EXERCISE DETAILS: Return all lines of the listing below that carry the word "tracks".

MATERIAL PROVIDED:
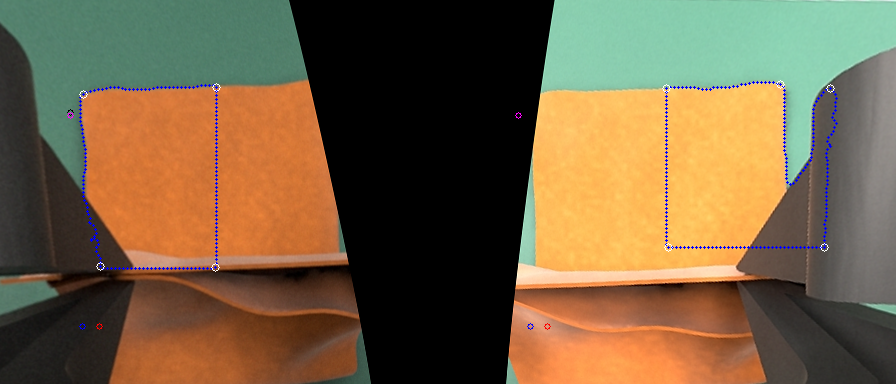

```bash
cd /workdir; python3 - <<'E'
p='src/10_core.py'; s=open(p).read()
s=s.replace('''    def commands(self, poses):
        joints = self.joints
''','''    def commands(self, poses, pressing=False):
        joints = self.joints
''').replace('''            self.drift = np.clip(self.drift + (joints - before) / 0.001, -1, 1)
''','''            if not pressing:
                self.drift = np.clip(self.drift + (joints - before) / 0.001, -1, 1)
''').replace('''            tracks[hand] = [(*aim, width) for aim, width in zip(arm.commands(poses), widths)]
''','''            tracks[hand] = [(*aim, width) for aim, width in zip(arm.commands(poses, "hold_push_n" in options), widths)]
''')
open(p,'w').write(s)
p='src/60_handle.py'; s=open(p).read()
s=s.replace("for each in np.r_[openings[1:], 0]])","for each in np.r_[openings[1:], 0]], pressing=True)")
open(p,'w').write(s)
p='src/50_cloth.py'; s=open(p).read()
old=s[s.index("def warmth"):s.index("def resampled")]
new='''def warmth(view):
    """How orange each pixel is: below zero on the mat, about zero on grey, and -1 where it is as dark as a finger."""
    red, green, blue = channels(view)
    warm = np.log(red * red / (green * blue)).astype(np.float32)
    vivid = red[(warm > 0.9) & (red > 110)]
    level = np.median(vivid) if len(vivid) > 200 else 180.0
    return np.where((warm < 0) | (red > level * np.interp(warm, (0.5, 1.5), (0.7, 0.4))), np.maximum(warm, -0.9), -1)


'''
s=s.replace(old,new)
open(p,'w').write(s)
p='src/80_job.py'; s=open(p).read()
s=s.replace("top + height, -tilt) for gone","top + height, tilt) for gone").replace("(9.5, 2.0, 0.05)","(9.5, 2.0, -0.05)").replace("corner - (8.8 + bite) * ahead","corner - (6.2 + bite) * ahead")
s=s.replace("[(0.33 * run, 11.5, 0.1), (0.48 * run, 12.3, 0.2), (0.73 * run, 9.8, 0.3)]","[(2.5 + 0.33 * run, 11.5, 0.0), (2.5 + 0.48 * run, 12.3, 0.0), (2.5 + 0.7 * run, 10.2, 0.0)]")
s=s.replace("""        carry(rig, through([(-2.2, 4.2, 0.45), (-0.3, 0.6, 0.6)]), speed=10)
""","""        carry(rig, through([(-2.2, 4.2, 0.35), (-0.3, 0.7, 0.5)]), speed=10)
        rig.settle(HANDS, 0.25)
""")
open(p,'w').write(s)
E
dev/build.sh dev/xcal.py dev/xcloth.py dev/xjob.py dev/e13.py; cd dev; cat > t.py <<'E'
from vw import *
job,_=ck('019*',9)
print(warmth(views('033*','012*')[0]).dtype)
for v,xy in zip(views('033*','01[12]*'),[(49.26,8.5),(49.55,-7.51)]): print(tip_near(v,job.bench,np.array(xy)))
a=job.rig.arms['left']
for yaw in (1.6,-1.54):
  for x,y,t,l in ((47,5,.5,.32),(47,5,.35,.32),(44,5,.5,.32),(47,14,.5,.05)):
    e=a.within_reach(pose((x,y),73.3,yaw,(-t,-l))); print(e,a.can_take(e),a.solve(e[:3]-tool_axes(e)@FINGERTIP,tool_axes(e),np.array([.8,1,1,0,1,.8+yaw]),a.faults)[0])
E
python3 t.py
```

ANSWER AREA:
''').replace('''            tracks[hand] = [(*aim, width) for aim, width in zip(arm.commands(poses), widths)]
''','''            tracks[hand] = [(*aim, width) for aim, width in zip(arm.commands(poses, "hold_push_n" in options), widths)]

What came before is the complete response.